У ребенка были длинные ножки и ручки, густой ежик черных волос, темные глаза и крохотные черные бровки.

— Он похож на Три-Вэ, — объявила донья Эсперанца. Ее обычно серьезное выражение лица сменилось улыбкой.

Хендрик первым делом назначил премию всем работникам магазина, а потом под дождем бросился к дощатому домику, чтобы гордым дедом постоять у колыбели новорожденного. Младенца спеленали в шесть слоев пеленок, которые бабушка и мать сшили ему из лучшей кантонской фланели. Несмотря на это, ему каким-то образом удавалось резво лягаться руками и ногами.

— Ну и сильный же он, — заметил Три-Вэ.

— Хороший парнишка, — согласился Хендрик. Он повернулся к сыну. — Теперь ты понимаешь, надеюсь, что я пытался тебе втолковать? Пора перестать делать глупости. Возвращайся к работе.

Почти каждый вечер после того, как Три-Вэ ушел из магазина, Хендрик приезжал в своей коляске на купленный сыном участок. Он скучал без Три-Вэ, но, будучи не в силах признаться в этой слабости, делал вид, что приезжает только за тем, чтобы в очередной раз выразить свое неодобрение его нефтяной авантюры.

— Папа, давай сегодня обойдемся без споров.

Хендрик протянул свою пухлую двупалую руку к ребенку.

— А как же твоя ответственность перед ним?

— Как ты думаешь, на кого он похож?

Хендрик боролся с раздражением на сына и радостью от знакомства со своим первым внуком. Радость одолела.

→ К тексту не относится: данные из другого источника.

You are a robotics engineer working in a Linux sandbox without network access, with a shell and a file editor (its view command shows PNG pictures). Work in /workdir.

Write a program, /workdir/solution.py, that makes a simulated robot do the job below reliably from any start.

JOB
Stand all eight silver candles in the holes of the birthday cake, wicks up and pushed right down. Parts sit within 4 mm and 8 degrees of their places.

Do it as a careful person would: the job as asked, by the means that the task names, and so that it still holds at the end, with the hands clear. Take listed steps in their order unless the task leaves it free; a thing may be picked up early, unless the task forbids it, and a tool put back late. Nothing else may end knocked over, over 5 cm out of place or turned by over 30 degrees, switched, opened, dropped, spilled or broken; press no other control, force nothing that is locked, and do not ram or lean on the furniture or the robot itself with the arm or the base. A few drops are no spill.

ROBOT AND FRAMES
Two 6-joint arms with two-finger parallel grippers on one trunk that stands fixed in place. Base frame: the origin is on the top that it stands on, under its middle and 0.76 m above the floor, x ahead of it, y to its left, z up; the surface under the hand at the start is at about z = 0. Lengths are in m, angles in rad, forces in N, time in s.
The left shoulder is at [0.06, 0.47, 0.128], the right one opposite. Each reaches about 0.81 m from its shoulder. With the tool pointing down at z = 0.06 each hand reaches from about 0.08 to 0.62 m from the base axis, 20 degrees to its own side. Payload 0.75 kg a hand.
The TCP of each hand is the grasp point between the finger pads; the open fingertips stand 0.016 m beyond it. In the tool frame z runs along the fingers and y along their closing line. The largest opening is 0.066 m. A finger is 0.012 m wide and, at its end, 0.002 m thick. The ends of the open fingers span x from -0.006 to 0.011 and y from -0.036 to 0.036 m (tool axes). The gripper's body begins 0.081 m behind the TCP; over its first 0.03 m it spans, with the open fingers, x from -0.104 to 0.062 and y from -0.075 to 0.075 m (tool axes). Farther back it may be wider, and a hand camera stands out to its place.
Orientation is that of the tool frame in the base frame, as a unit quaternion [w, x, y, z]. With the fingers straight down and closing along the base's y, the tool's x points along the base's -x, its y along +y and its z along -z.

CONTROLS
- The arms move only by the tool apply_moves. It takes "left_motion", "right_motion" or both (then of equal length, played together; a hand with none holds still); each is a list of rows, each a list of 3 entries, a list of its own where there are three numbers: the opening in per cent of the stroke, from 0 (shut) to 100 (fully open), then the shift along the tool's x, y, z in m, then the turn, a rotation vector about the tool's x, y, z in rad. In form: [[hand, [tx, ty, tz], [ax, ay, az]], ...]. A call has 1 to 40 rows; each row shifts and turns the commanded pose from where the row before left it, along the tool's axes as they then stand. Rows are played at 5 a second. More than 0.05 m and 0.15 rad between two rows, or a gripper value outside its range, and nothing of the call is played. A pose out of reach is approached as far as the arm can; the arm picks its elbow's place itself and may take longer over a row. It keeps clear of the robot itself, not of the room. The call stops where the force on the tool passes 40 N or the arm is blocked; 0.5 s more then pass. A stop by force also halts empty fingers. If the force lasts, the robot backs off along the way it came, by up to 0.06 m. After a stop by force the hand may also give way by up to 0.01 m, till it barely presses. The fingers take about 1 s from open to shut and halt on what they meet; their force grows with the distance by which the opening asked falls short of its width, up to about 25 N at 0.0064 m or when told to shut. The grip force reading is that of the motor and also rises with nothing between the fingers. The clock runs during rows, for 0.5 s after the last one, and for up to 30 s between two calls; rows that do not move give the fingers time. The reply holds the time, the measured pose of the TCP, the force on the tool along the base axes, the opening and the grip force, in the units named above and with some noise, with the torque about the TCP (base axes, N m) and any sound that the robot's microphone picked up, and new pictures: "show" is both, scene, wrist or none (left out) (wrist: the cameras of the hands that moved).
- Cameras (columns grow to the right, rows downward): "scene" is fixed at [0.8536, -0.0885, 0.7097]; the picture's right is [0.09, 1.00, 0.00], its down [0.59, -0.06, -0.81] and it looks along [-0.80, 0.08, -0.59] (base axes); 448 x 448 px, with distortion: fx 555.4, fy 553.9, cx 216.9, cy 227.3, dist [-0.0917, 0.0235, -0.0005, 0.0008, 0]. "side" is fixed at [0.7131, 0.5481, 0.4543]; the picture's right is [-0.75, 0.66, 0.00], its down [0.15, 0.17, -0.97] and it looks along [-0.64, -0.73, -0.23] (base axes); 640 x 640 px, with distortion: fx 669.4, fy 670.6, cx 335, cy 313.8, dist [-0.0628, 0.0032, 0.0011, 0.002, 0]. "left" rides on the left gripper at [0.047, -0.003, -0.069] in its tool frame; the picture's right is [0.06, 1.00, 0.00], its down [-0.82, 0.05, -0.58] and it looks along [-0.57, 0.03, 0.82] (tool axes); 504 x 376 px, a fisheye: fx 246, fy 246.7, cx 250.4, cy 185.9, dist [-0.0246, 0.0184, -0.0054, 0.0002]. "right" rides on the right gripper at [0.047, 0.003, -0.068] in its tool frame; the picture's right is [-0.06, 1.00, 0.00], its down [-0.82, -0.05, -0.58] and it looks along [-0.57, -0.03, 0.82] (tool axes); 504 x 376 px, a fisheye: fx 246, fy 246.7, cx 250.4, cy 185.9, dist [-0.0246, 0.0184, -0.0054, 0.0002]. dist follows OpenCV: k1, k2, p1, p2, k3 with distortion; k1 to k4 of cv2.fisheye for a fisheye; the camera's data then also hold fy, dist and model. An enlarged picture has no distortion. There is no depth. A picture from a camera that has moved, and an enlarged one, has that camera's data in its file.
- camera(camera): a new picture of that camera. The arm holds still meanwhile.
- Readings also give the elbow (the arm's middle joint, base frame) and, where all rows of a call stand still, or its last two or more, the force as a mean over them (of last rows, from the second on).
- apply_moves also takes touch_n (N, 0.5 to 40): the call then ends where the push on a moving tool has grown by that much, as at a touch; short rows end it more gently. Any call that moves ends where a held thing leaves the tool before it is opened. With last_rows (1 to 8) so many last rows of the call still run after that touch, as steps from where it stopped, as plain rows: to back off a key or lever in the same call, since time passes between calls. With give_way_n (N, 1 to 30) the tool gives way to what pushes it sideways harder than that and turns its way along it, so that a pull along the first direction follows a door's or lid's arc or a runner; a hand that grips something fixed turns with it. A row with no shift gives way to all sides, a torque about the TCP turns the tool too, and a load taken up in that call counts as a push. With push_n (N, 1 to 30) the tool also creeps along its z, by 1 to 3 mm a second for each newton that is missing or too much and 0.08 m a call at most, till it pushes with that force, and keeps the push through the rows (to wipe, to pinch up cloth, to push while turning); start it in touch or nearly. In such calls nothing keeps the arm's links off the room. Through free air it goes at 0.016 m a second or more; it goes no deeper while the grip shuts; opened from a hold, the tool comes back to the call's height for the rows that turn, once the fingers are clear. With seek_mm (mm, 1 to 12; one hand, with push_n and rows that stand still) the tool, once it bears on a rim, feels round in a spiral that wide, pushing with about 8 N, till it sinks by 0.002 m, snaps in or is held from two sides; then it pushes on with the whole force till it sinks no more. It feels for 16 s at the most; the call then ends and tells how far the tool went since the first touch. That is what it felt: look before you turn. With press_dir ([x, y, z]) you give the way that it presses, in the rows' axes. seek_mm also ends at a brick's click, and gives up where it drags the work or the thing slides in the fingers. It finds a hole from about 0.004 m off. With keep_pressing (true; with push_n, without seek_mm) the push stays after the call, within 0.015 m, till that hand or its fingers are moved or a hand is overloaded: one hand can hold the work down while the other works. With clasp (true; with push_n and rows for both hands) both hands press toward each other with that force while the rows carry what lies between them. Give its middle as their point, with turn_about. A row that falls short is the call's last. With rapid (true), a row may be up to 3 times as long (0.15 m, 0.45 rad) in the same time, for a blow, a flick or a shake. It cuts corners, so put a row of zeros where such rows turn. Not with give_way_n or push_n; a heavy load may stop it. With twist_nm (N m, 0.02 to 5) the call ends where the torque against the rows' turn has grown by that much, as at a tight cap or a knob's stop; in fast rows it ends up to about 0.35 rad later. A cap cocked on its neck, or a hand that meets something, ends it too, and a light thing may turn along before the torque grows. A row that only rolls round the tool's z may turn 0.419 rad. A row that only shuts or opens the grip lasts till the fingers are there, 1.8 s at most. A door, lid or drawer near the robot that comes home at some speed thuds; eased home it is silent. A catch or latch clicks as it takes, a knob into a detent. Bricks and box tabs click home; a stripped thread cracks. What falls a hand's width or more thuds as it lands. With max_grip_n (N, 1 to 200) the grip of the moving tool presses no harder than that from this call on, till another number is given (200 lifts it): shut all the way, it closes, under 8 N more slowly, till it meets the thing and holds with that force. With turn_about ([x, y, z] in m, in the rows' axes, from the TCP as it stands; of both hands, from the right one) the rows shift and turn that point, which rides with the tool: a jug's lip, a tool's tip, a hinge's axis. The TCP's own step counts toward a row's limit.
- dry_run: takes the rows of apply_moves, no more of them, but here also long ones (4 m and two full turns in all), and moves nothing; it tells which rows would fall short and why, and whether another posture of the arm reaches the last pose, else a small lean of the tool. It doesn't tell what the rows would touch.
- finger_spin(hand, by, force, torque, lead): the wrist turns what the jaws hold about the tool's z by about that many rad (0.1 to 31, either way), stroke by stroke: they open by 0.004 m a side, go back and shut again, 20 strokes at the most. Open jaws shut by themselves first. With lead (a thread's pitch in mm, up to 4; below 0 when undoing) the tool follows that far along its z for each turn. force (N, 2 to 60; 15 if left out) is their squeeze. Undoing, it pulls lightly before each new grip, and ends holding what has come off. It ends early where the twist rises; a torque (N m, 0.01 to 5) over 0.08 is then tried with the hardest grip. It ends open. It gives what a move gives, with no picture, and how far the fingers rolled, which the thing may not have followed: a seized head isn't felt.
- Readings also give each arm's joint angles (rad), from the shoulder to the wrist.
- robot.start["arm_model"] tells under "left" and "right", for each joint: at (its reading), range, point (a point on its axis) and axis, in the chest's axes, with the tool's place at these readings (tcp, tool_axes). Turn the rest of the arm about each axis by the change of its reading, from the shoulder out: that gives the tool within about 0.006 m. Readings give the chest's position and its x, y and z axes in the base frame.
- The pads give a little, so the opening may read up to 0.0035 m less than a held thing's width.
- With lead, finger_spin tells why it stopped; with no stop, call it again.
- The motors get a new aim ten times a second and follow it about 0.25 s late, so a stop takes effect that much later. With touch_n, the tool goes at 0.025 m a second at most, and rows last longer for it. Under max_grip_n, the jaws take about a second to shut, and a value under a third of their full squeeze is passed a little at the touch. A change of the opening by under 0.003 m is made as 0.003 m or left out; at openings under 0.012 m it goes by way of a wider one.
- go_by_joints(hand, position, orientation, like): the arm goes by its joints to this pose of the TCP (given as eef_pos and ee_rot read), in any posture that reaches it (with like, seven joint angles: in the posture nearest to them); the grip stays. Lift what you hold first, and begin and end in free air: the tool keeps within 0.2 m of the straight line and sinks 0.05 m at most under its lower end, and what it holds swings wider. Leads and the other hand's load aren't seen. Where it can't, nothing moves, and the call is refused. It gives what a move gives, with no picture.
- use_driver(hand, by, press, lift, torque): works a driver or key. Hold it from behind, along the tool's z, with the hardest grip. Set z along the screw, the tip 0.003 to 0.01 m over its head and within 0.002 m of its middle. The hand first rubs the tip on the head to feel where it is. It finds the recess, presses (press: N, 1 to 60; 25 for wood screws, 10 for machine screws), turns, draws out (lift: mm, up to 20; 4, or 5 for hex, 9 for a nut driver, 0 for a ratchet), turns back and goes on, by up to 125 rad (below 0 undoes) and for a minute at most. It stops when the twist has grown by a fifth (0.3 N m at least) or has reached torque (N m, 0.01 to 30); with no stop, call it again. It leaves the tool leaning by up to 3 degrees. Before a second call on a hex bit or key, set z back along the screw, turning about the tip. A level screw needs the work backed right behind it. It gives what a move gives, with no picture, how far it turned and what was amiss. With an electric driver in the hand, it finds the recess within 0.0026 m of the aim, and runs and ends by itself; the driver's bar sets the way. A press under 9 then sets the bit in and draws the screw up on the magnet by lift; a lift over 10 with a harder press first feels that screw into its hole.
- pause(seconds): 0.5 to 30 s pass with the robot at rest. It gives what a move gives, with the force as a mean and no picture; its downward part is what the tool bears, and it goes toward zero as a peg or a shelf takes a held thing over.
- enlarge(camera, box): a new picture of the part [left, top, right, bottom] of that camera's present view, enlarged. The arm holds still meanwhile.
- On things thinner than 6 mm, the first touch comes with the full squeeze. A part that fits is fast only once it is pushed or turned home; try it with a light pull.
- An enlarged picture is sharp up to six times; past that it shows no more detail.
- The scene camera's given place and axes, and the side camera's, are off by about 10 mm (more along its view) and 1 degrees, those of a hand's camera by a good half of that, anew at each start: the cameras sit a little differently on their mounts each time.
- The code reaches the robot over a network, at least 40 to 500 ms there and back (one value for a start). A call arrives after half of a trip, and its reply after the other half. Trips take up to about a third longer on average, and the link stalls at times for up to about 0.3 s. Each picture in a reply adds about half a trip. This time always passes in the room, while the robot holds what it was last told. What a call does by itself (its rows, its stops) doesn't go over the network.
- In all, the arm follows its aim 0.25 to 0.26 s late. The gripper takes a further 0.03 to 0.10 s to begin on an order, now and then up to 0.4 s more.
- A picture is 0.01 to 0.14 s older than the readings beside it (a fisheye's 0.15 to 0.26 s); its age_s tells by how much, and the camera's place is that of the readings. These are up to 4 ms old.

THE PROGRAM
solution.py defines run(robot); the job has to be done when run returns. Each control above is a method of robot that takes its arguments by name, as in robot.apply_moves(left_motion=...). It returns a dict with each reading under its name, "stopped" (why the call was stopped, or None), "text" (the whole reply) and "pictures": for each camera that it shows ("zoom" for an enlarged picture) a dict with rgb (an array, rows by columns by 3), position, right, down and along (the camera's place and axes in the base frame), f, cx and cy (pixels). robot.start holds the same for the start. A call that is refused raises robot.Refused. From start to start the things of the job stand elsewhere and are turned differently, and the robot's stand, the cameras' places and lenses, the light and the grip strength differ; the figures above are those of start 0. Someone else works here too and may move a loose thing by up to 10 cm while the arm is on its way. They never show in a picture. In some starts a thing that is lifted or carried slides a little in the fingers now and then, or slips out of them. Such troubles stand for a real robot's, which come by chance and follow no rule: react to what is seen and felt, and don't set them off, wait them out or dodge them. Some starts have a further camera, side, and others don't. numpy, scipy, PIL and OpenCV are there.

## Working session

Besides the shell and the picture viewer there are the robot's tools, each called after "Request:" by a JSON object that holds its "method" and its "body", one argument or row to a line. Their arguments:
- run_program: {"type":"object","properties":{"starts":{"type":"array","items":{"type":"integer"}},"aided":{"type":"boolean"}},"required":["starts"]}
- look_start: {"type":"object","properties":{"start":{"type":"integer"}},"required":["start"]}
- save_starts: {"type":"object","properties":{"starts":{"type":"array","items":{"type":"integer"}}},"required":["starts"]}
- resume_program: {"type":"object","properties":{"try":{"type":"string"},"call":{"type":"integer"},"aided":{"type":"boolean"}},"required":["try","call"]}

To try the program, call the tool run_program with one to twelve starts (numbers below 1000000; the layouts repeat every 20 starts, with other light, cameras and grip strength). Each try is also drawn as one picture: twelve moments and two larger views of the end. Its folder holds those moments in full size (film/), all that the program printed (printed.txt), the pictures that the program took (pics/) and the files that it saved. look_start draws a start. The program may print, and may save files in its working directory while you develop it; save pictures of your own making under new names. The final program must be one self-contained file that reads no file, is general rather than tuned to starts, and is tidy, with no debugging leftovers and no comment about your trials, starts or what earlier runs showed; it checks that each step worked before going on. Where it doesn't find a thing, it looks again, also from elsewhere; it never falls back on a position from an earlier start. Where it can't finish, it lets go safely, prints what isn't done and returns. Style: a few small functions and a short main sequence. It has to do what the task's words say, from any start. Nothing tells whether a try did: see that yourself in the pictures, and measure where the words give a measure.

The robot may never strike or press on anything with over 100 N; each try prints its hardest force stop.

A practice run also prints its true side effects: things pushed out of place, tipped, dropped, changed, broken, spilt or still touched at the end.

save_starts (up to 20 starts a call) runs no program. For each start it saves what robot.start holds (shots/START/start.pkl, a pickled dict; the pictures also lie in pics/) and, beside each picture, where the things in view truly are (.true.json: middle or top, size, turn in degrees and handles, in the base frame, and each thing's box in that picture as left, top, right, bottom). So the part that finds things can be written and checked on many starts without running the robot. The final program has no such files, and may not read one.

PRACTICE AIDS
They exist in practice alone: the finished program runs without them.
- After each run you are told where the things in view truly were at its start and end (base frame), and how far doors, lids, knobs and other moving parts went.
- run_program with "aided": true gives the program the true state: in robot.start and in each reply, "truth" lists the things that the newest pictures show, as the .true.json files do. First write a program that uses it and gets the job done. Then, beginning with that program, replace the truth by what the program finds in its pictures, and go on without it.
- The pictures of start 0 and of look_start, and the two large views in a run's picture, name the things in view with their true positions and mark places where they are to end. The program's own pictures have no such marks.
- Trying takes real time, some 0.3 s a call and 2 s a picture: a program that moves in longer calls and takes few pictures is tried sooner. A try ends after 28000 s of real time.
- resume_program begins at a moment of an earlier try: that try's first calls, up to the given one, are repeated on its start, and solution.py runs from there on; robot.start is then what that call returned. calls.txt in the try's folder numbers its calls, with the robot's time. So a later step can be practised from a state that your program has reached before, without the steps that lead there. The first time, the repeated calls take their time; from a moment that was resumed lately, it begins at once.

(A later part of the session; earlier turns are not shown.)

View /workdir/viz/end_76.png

— Как две капли воды похож на твою мать, — сказал он, весь сияя. Он достал из кармана пиджака конверт и подал его Три-Вэ. — Сотня для мальчишки и сотня для его родителей.

— Спасибо, папа, но это слишком много.

— Пусть Юта распорядится ими. Она знает цену деньгам.

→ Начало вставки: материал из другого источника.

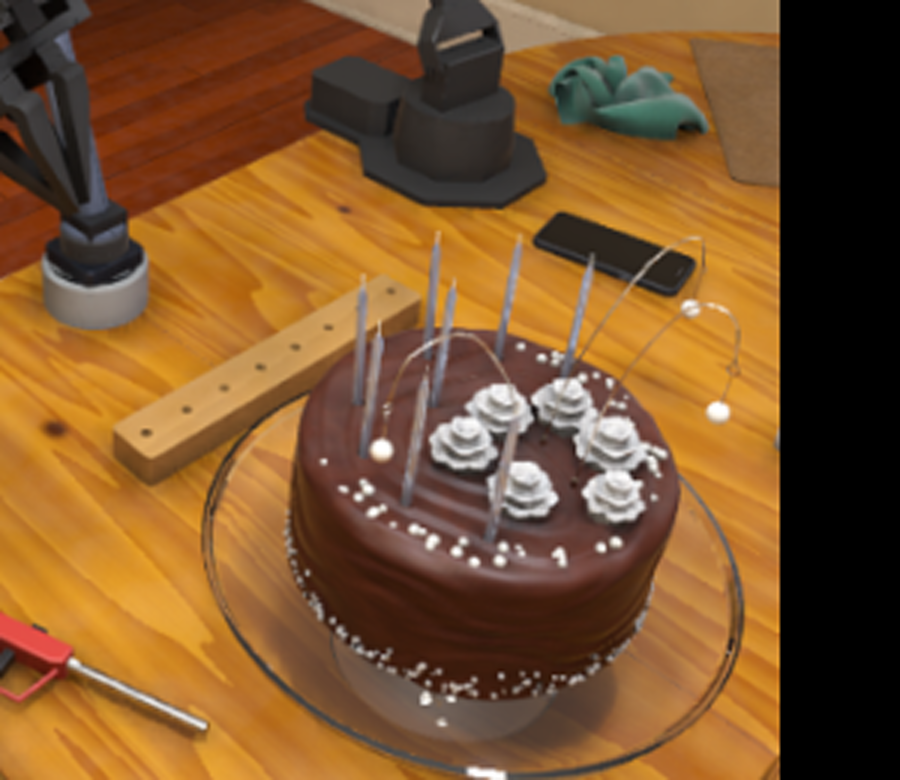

Личико новорожденного покраснело, скривилось, тельце под пеленками напряглось. В следующую секунду он издал резкий вопль, потом еще один.

Три-Вэ встревоженно спросил:

— Что это с ним?

— Твой сын напоминает, что голоден, — ответила донья Эсперанца. Она наклонилась и взяла младенца на руки.

Спустя некоторое время она показалась из комнаты Юты.

— Теперь можешь зайти, — сказала она.

Ребенок спал у Юты на руках.

— Как решили его назвать? — поинтересовался Хендрик.

— Чарли Кингдон, — ответила Юта.

Три-Вэ удивился. Они решили назвать мальчика Томасом, в честь дона Томаса Гарсия, которому беззаботный король подарил Паловерде.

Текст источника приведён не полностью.